Twenty-One Farewells
by Emily Kerlin

$15.00

From arcing fireworks to a bat in the belly of a church organ, Emily Kerlin’s poems explore the expansive territory of farewell. Each poem enshrouds the reader in a mystery of loss, some miniscule, others astronomical, coaxing them toward revelation. And in what striking forms these revelations manifest: a boy lost forever as “Mice scuttle in the hay,/ brittle leaves scratch/ in the autumn chill”; a husband struggling with “the constant problem/ of breath”; a plague and its wake of “crocuses pushing purple into this cold March morning.” Kerlin’s poetry compels you to lean in a little closer, to listen and look with more intention, then rewards you with “a spill of starlight,” and “the fragile lace of the human lung.”

Emily Kerlin has called the following things home: a 13-tatami-mat flat in Japan, a gaff-rigged schooner in Manhattan, a stone home on an island in Lake Michigan, a blue left-zip mummy bag in British Columbia, a Guatemalan trimaran in Micronesia, a ski lodge in Montana and a small town near the Baltic coast of Germany. Her current home sits at 728 feet above sea level in Urbana, Illinois where she has been teaching the difference between “chicken” and “kitchen” to English language learners in public schools for the last 20 years. She has published poems in Intima: A Journal of Narrative Medicine, Bridge, Storm Cellar, The Pittsburg Poetry Journal, The MacGuffin, Split Rock Review and Blue Mountain Review.

emilykerlin.com

We are thrilled the announce the winner of our 2023 Dare to be Chapbook Contest, Emily Kerlin, for her manuscript, Twenty-One Farewells!

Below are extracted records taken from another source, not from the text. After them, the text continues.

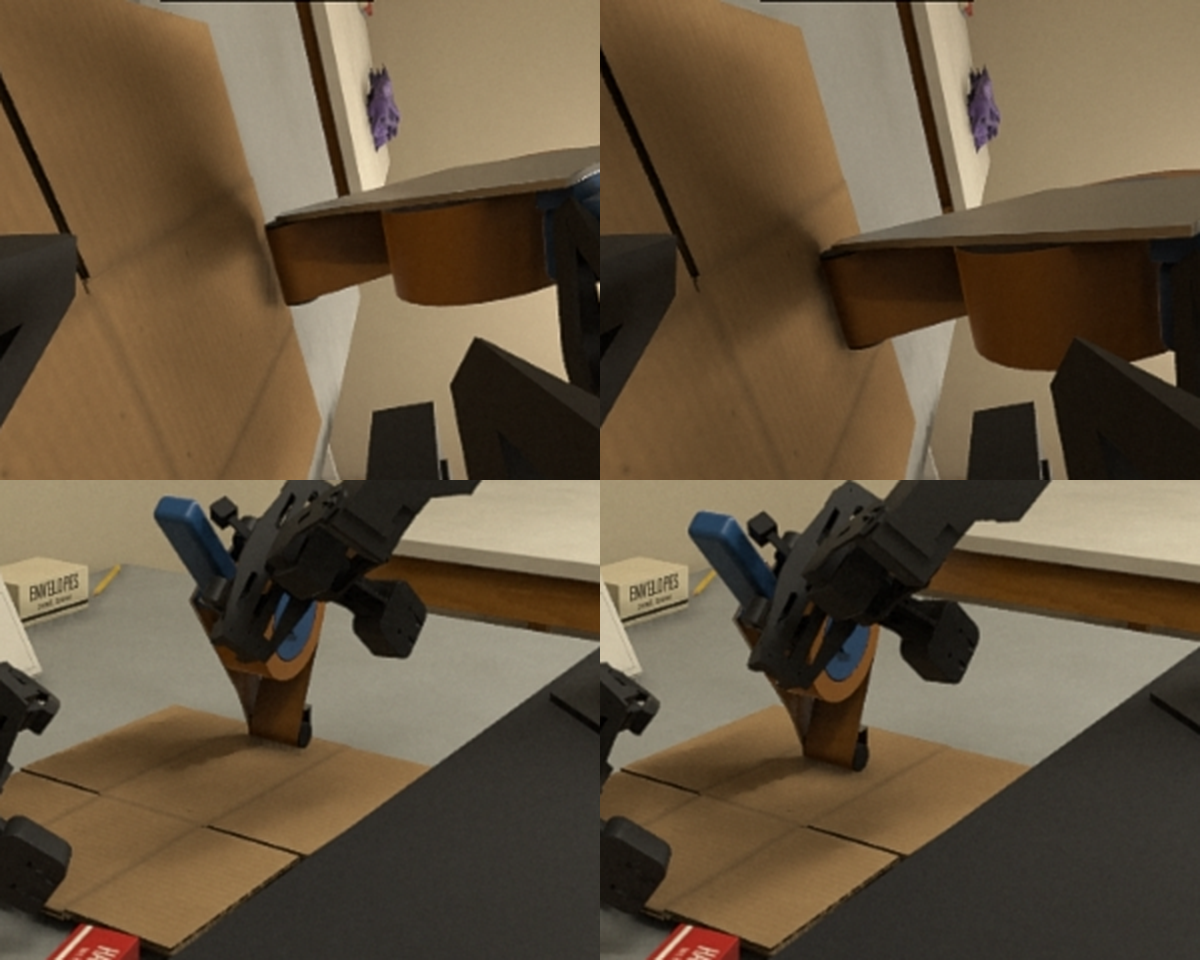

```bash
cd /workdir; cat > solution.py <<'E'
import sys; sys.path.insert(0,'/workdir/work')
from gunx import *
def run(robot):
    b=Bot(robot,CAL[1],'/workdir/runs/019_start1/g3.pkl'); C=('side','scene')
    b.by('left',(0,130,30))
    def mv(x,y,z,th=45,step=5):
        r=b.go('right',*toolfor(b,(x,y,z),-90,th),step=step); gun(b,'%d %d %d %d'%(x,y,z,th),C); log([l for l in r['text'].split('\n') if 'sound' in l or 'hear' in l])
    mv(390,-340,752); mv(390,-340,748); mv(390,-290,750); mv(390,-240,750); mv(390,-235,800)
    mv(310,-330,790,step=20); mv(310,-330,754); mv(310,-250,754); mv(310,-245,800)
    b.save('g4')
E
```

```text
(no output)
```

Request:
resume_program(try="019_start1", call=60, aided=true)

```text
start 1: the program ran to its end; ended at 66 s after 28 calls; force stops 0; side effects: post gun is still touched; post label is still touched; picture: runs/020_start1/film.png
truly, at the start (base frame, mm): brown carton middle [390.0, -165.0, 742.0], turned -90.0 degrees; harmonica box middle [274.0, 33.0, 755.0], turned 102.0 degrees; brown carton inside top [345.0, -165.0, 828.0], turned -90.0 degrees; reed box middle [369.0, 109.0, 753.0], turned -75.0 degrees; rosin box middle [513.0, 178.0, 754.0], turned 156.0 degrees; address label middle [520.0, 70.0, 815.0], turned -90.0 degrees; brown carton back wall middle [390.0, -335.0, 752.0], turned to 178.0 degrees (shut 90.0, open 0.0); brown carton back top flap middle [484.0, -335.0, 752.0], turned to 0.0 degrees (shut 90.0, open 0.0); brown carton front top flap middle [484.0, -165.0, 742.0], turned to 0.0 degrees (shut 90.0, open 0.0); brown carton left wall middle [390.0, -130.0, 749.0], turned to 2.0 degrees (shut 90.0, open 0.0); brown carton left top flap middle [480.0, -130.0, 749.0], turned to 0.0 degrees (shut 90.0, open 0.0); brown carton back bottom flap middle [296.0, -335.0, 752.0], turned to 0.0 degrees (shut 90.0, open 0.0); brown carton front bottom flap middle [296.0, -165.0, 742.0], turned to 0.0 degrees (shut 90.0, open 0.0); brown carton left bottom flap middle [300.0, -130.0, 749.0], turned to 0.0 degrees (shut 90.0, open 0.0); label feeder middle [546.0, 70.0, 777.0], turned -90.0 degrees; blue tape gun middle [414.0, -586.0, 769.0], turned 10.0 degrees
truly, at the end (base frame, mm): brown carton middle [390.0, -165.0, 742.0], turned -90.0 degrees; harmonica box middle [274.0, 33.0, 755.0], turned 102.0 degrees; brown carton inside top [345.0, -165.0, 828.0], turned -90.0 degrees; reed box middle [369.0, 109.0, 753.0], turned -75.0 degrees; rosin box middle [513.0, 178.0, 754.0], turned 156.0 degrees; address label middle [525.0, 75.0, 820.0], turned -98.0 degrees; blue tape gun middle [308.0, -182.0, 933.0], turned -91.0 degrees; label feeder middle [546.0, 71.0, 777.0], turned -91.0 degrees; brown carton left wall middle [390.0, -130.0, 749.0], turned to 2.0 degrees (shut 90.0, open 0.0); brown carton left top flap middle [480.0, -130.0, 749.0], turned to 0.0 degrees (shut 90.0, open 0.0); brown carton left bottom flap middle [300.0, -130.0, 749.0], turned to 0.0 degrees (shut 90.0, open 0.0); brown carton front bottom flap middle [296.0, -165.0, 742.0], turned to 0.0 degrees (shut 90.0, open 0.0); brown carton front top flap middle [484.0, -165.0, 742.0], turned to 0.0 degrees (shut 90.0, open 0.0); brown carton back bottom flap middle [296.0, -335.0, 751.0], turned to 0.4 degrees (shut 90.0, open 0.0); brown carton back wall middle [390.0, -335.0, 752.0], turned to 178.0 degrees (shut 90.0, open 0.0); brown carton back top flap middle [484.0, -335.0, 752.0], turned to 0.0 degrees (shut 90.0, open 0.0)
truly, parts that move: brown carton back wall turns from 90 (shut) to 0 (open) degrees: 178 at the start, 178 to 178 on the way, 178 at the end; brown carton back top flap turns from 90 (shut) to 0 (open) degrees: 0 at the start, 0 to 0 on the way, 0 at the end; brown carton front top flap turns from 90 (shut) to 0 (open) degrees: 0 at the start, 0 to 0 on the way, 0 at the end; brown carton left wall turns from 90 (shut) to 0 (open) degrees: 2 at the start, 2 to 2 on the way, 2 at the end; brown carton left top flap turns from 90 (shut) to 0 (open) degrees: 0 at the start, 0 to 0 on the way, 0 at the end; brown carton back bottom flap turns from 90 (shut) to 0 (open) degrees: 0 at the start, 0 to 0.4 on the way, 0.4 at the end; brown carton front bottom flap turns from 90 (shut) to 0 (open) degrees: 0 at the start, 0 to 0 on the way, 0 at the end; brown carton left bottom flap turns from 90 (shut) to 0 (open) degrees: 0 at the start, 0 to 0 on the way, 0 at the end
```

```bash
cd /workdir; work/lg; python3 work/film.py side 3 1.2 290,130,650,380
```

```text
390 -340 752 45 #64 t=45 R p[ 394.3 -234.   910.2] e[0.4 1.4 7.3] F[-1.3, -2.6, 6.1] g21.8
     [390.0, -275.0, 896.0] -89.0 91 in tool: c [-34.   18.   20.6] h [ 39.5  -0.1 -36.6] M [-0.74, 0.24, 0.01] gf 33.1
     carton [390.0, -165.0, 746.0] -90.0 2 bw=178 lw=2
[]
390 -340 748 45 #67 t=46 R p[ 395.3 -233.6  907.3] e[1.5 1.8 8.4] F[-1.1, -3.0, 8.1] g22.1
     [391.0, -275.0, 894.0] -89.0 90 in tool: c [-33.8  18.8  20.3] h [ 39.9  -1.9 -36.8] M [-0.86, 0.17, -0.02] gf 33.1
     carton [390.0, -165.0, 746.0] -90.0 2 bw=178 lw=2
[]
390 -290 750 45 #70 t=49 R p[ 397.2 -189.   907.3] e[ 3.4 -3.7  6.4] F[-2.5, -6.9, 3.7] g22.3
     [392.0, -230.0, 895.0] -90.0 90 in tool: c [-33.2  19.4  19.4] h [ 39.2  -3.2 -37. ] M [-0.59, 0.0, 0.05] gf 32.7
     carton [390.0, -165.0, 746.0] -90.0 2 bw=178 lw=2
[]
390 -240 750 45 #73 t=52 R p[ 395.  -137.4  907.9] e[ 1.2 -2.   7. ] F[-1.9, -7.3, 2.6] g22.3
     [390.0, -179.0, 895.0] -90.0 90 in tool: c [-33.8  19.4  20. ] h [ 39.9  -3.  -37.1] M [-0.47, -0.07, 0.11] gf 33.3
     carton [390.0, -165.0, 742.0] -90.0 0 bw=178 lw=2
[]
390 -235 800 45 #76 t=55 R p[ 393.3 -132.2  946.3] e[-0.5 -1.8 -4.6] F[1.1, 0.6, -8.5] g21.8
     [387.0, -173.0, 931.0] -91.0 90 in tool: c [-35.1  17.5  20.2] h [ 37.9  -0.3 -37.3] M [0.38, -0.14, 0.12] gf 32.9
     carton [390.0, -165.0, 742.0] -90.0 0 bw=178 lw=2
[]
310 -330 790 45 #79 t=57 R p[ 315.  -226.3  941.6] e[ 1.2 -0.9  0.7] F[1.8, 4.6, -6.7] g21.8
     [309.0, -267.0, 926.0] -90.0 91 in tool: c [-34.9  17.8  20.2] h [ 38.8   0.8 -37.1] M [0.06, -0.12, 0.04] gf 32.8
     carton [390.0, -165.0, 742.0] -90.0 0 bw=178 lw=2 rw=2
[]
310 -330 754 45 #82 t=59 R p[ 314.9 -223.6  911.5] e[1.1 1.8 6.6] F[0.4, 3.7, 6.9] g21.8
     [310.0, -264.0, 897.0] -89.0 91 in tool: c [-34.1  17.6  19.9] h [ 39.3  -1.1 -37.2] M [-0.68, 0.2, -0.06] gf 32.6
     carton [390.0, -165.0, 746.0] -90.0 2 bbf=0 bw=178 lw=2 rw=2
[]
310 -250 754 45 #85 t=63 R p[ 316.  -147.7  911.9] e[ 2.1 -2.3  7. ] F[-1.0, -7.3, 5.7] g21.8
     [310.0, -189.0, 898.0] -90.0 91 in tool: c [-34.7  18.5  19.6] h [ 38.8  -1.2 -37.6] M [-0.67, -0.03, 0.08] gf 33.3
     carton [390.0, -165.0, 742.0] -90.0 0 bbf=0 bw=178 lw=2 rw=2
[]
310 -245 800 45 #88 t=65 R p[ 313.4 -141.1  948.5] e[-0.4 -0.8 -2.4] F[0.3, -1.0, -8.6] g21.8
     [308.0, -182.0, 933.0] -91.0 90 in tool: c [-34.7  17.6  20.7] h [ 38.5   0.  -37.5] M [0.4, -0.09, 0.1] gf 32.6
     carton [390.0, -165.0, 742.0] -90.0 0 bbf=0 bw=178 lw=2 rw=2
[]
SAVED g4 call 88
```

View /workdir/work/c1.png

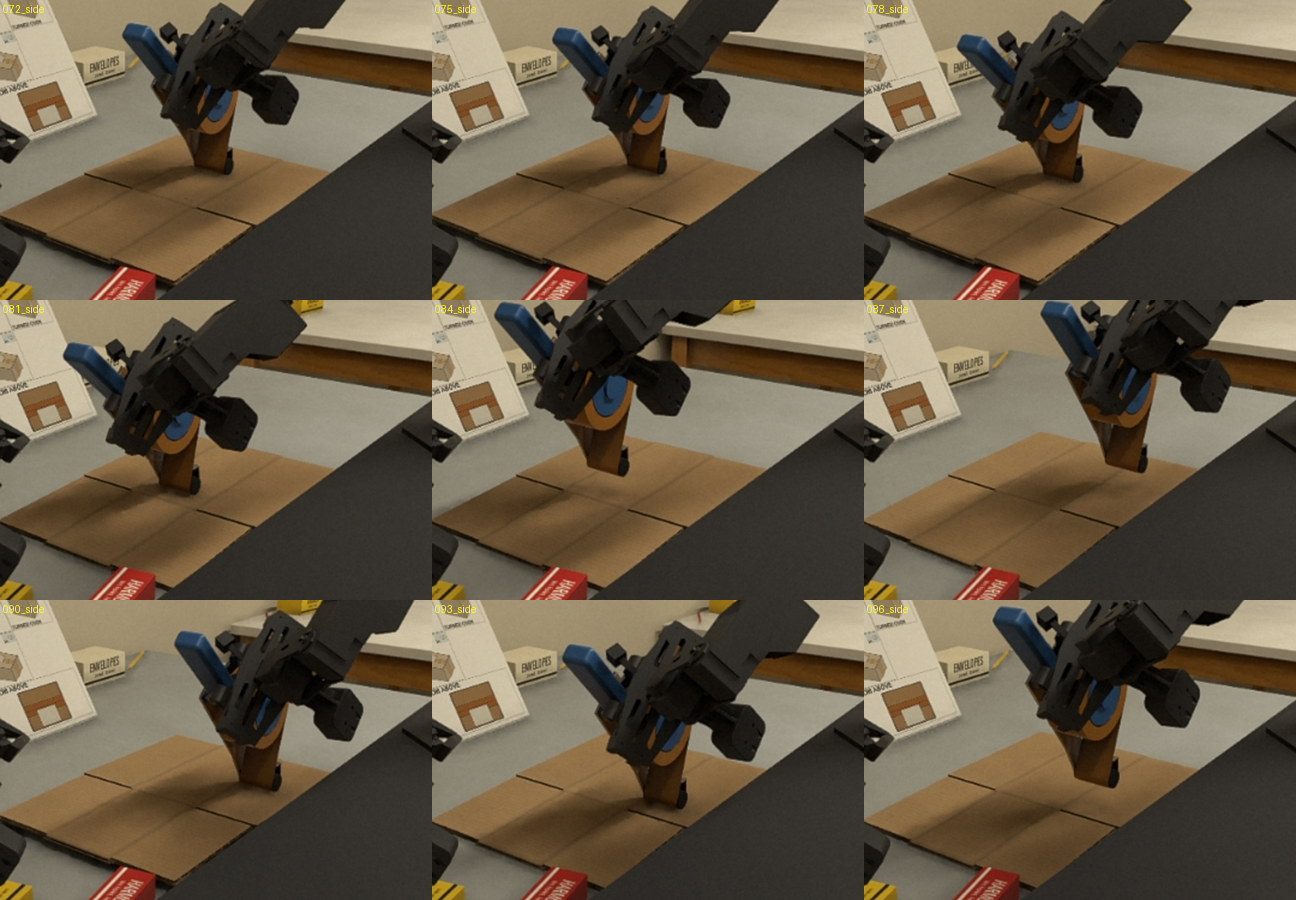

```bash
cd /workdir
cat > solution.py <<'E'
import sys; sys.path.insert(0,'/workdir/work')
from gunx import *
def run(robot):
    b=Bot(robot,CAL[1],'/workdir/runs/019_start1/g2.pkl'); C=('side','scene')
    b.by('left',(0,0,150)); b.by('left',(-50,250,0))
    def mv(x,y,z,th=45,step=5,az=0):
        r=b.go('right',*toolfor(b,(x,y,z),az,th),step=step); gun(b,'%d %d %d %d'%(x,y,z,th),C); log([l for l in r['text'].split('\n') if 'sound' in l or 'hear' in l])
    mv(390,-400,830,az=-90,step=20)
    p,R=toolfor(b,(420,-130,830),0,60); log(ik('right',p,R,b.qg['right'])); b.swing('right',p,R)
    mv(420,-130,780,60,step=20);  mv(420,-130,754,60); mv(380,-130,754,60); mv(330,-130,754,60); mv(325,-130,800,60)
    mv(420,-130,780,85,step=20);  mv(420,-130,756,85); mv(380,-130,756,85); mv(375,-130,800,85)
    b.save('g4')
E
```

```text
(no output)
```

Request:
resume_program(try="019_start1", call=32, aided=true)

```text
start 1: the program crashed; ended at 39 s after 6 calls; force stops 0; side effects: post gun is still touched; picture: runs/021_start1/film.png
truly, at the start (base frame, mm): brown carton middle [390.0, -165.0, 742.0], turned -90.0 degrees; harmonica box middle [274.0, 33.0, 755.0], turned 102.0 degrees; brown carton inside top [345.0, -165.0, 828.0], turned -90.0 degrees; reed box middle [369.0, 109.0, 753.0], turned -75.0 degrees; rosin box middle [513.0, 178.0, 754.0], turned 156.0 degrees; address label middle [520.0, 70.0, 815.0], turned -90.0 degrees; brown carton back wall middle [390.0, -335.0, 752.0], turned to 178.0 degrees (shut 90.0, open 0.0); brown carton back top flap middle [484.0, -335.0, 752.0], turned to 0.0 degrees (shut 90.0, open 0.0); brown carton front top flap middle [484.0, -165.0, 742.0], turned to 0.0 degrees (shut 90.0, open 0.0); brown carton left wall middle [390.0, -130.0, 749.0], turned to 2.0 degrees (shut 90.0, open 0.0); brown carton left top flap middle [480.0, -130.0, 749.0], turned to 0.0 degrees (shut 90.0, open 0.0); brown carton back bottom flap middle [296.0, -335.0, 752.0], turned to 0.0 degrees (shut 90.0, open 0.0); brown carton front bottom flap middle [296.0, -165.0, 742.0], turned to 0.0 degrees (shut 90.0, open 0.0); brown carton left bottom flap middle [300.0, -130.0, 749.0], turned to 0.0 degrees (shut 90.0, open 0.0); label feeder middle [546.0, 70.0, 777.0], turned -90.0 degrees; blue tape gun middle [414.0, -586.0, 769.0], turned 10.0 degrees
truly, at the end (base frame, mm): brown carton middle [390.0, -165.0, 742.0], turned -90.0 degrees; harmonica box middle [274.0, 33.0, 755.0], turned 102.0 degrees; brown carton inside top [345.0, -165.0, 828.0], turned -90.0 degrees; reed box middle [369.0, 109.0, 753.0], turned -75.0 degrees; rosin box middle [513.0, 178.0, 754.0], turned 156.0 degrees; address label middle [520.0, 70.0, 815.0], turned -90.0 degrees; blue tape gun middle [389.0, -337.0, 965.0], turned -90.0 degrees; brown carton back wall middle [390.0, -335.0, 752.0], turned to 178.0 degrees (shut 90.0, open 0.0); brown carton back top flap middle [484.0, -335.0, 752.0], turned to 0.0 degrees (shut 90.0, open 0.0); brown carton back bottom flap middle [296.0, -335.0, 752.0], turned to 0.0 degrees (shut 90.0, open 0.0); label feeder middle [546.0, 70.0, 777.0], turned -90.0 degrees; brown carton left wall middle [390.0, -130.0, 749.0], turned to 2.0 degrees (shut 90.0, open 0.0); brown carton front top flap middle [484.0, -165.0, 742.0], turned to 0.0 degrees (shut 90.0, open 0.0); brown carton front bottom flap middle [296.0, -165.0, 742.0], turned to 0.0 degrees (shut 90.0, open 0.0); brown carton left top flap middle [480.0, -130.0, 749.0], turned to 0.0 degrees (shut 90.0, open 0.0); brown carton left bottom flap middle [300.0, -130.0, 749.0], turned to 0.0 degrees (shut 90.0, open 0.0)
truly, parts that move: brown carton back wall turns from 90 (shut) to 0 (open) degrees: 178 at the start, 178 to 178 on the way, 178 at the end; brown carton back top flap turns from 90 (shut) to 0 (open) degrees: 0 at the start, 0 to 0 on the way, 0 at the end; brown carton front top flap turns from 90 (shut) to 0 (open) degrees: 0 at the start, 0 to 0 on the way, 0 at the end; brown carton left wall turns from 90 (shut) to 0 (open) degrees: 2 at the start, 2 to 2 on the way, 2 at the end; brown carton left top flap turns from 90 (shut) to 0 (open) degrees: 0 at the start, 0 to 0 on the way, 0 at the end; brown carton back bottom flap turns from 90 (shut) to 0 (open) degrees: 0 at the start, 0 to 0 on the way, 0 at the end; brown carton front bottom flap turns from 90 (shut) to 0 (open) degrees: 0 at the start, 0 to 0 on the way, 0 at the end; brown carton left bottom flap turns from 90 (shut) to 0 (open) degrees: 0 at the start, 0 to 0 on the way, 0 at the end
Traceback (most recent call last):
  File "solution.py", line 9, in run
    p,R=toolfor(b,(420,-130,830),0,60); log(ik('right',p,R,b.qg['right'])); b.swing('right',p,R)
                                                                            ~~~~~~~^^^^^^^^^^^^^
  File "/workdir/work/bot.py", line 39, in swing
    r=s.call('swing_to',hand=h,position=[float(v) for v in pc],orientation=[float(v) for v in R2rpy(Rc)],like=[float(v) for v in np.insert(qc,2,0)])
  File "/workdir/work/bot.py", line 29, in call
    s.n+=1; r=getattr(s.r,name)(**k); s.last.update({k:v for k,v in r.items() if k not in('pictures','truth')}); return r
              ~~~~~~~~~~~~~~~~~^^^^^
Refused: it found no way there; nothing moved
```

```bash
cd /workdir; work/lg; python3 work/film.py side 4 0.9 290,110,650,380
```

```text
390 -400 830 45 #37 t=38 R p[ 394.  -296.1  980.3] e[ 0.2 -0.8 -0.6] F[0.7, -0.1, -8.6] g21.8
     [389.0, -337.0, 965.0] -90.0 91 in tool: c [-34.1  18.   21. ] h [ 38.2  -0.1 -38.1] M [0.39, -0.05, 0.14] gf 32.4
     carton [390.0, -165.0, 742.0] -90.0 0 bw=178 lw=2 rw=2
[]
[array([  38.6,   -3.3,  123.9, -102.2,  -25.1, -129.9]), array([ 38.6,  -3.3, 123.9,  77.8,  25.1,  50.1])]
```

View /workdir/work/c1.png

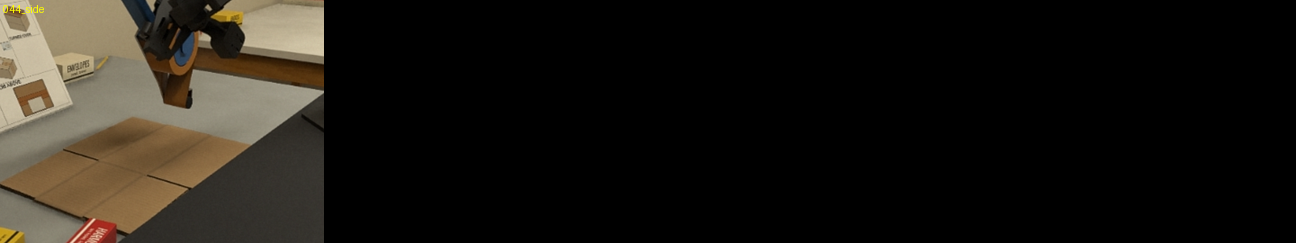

From our Judge, Emily Patterson, “Twenty-One Farewells is a meditation on loss in its many forms: loss of earlier selves, of childhood innocence; loss in nature, in the death of animals both wild and domestic; loss of trust, home, expectation, connection.”

Twenty-One Farewells tells of the many ways loss can manifest in our lives through addiction, mental illness, pandemic shutdown, divorce, parenting, and in our intersection with the natural world around us. I look at my mother and my daughter–and really all women– and feel connected through our farewells, the ones that anguish us and the ones that liberate us.